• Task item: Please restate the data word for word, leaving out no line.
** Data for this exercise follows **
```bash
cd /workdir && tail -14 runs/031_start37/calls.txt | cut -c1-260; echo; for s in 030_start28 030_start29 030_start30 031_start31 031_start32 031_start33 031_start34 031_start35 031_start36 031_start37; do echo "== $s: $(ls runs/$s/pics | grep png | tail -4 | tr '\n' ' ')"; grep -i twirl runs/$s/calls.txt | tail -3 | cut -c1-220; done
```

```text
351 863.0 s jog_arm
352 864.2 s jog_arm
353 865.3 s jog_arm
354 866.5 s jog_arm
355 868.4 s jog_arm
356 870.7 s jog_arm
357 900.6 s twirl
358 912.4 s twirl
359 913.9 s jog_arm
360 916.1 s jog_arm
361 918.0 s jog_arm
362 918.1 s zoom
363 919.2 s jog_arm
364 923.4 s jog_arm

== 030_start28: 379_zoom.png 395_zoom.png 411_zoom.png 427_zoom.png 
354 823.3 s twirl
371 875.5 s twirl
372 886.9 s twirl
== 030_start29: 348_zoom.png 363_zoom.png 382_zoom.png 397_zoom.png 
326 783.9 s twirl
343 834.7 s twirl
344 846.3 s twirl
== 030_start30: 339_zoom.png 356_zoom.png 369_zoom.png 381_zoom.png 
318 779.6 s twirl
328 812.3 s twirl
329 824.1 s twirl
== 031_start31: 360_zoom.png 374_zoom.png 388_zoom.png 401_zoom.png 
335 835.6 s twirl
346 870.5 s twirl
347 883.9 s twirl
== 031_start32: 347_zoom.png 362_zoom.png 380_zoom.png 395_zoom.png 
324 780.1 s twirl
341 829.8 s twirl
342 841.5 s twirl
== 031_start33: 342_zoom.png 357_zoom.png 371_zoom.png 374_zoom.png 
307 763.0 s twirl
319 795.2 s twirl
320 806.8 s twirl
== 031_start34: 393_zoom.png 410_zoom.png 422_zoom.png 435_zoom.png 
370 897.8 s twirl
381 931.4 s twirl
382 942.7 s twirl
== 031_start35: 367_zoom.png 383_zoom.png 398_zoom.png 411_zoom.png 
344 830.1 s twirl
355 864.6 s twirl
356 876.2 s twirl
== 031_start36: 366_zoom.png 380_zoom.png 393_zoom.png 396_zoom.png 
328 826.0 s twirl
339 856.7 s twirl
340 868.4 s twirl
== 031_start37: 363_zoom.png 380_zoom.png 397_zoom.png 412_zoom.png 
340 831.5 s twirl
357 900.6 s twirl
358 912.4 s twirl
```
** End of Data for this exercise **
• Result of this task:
```bash
cd /workdir && tail -14 runs/031_start37/calls.txt | cut -c1-260; echo; for s in 030_start28 030_start29 030_start30 031_start31 031_start32 031_start33 031_start34 031_start35 031_start36 031_start37; do echo "== $s: $(ls runs/$s/pics | grep png | tail -4 | tr '\n' ' ')"; grep -i twirl runs/$s/calls.txt | tail -3 | cut -c1-220; done
```

```text
351 863.0 s jog_arm
352 864.2 s jog_arm
353 865.3 s jog_arm
354 866.5 s jog_arm
355 868.4 s jog_arm
356 870.7 s jog_arm
357 900.6 s twirl
358 912.4 s twirl
359 913.9 s jog_arm
360 916.1 s jog_arm
361 918.0 s jog_arm
362 918.1 s zoom
363 919.2 s jog_arm
364 923.4 s jog_arm

== 030_start28: 379_zoom.png 395_zoom.png 411_zoom.png 427_zoom.png 
354 823.3 s twirl
371 875.5 s twirl
372 886.9 s twirl
== 030_start29: 348_zoom.png 363_zoom.png 382_zoom.png 397_zoom.png 
326 783.9 s twirl
343 834.7 s twirl
344 846.3 s twirl
== 030_start30: 339_zoom.png 356_zoom.png 369_zoom.png 381_zoom.png 
318 779.6 s twirl
328 812.3 s twirl
329 824.1 s twirl
== 031_start31: 360_zoom.png 374_zoom.png 388_zoom.png 401_zoom.png 
335 835.6 s twirl
346 870.5 s twirl
347 883.9 s twirl
== 031_start32: 347_zoom.png 362_zoom.png 380_zoom.png 395_zoom.png 
324 780.1 s twirl
341 829.8 s twirl
342 841.5 s twirl
== 031_start33: 342_zoom.png 357_zoom.png 371_zoom.png 374_zoom.png 
307 763.0 s twirl
319 795.2 s twirl
320 806.8 s twirl
== 031_start34: 393_zoom.png 410_zoom.png 422_zoom.png 435_zoom.png 
370 897.8 s twirl
381 931.4 s twirl
382 942.7 s twirl
== 031_start35: 367_zoom.png 383_zoom.png 398_zoom.png 411_zoom.png 
344 830.1 s twirl
355 864.6 s twirl
356 876.2 s twirl
== 031_start36: 366_zoom.png 380_zoom.png 393_zoom.png 396_zoom.png 
328 826.0 s twirl
339 856.7 s twirl
340 868.4 s twirl
== 031_start37: 363_zoom.png 380_zoom.png 397_zoom.png 412_zoom.png 
340 831.5 s twirl
357 900.6 s twirl
358 912.4 s twirl
```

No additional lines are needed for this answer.